After a turbulent two months during which oil prices plummeted from a four-year high to a one-year low, investors may wonder what comes next for U.S. crude.
Analysts at Swiss bank UBS are among those who predict prices will recover in 2019, as oil cartel OPEC, the U.S. and Russia curb output from the current record level.
“We believe the market’s cautious turn is overdone,” UBS analysts wrote in their recently published 2019 outlook. “On balance, we keep a positive view on crude.”
U.S. crude plunged 22 percent in November, its worst month in a decade. That followed a nearly 11 percent drop in October. “The decline in oil over the last month or two has been shocking to the market,” said Lindsey Bell, investment strategist at CFRA.
The sudden sell-off was sparked after investors grew concerned the global economy was slowing even as major producers continued to pump oil at high rates.

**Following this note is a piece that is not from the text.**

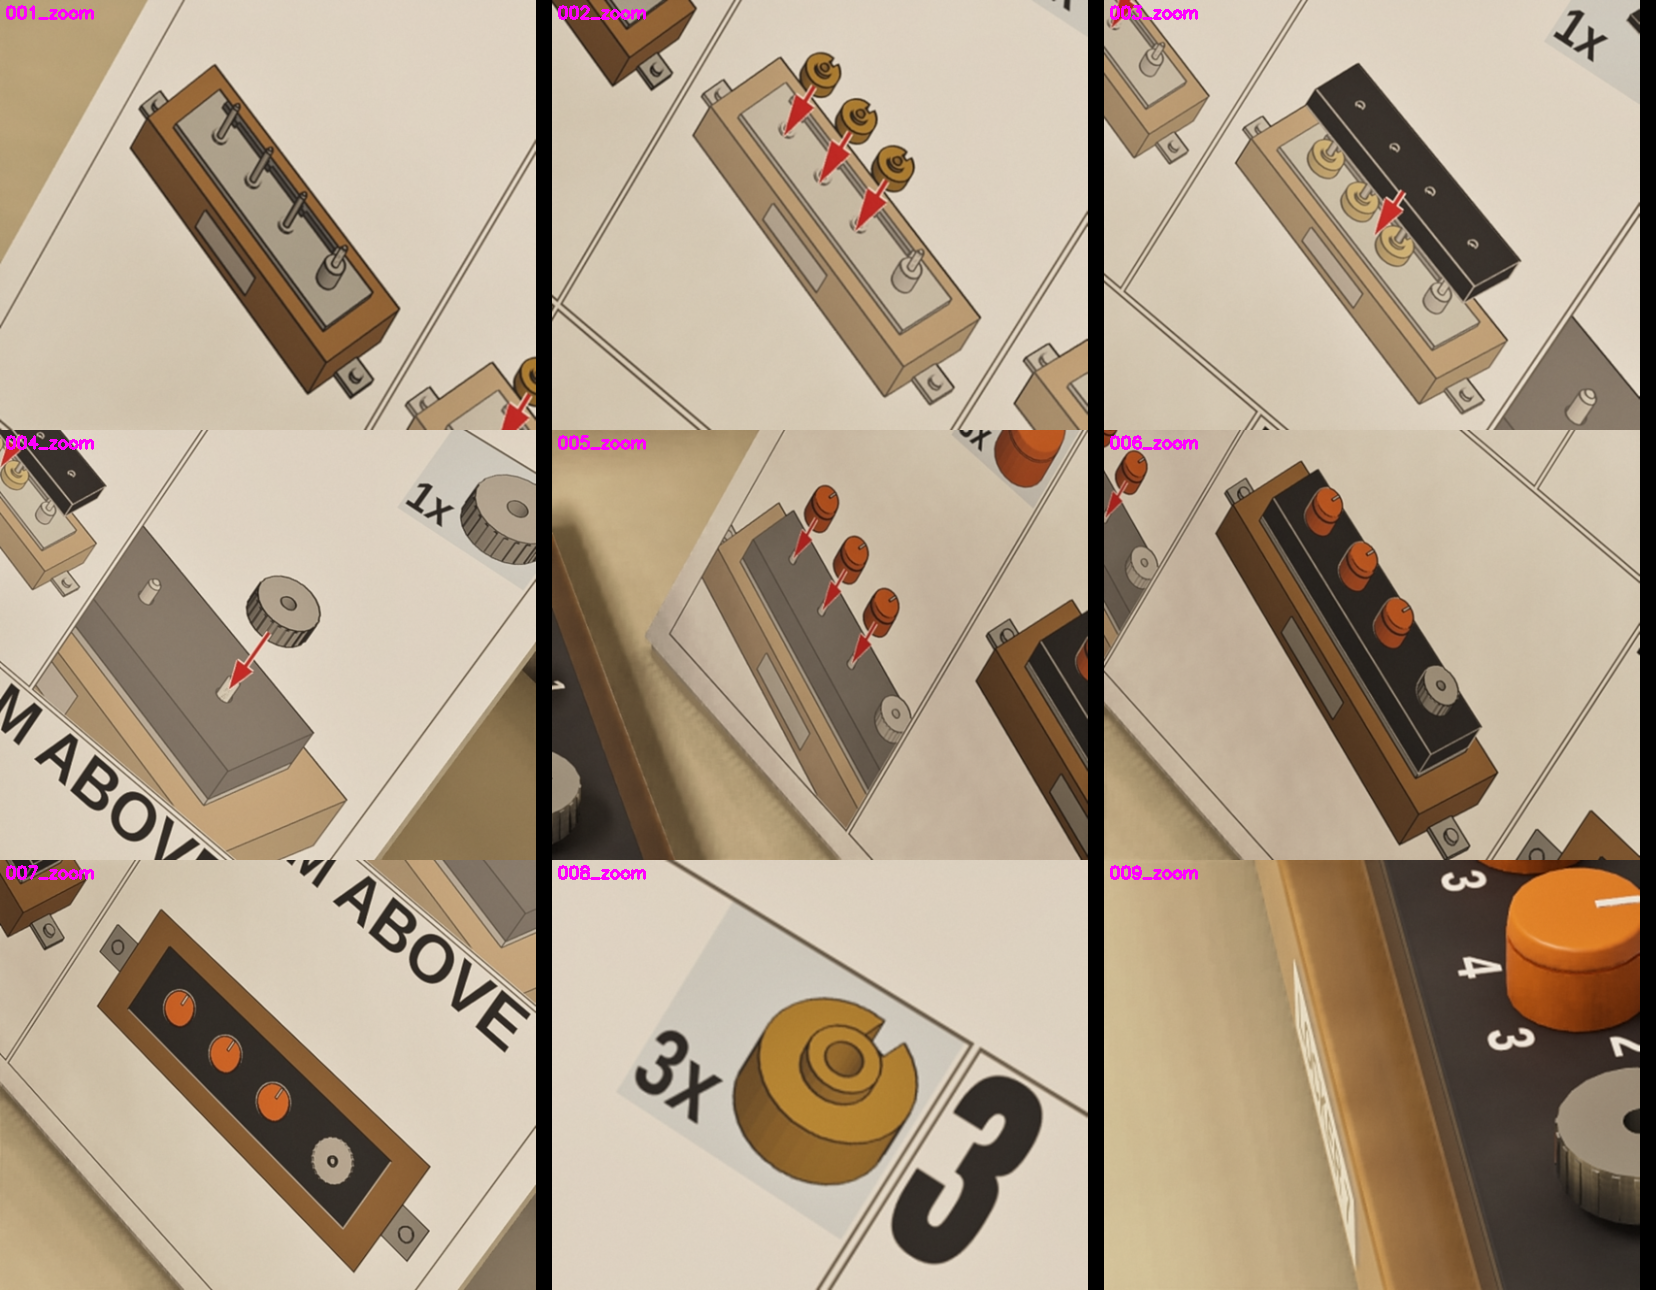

The U.S. decision to hold off sanctioning countries that import oil from Iran boosted supplies further, and uncertainty over the escalating trade dispute between the U.S. and China added to concerns of a slowdown.
After peaking at $76.41 a barrel on Oct. 3, oil prices bottomed out at $50.31 a barrel on November 28. Since then, oil has edged higher in choppy trading. It settled at $52.15 a barrel on Wednesday.
UBS forecasts U.S. crude oil will climb back to $73 a barrel by mid-2019, as supply cuts offset lower demand due to the slowing economy. Oil should pull back to around $68 a barrel by the end of next year, UBS predicts, assuming that OPEC will “maintain production discipline.”
Oil prices steadied last week after OPEC and other major oil producers, including Russia, agreed to cut global crude production by 1.2 million barrels a day. The cuts are slated to begin in January and last six months.
In its forecast, UBS sees other factors supporting higher oil prices next year. The analysts noted that global oil spare capacity is running at around a 10-year low. That can set the stage for prices to climb, especially if there’s unexpected, sharp rise in demand for oil, say in the event a major hurricane strikes production facilities or a key port.
UBS also predicts a slowdown in U.S. shale production next year because new pipelines are not expected to be operational until the second half of 2019.